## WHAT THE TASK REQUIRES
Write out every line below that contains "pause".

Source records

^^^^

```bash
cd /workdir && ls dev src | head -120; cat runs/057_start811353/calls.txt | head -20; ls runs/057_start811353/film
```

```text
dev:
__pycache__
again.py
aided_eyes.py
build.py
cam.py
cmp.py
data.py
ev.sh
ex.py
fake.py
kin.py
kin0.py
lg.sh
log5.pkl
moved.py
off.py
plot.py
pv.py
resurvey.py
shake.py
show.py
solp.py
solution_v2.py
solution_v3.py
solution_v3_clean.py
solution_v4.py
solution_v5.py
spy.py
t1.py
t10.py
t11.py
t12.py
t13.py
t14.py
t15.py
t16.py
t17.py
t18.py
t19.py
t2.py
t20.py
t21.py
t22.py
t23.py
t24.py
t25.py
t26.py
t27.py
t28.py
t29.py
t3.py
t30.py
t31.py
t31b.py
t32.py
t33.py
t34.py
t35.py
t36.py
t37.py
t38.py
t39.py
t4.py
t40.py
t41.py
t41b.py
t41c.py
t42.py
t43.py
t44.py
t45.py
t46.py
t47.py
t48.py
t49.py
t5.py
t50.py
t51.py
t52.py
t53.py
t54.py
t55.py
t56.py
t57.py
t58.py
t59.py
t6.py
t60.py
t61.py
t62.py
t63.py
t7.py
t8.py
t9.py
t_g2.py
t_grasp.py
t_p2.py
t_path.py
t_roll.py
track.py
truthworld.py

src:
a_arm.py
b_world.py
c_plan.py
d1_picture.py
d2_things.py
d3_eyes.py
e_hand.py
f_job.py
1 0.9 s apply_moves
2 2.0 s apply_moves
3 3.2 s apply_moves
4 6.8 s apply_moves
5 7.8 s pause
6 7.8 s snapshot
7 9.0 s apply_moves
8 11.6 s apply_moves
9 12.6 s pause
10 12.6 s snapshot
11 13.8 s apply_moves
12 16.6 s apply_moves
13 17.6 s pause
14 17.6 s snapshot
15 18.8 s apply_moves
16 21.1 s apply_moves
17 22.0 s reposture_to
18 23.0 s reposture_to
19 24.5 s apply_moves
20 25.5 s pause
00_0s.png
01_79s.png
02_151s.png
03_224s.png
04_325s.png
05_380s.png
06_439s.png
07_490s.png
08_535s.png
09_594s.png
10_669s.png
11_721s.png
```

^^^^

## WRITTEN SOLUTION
5 7.8 s pause
9 12.6 s pause
13 17.6 s pause
20 25.5 s pause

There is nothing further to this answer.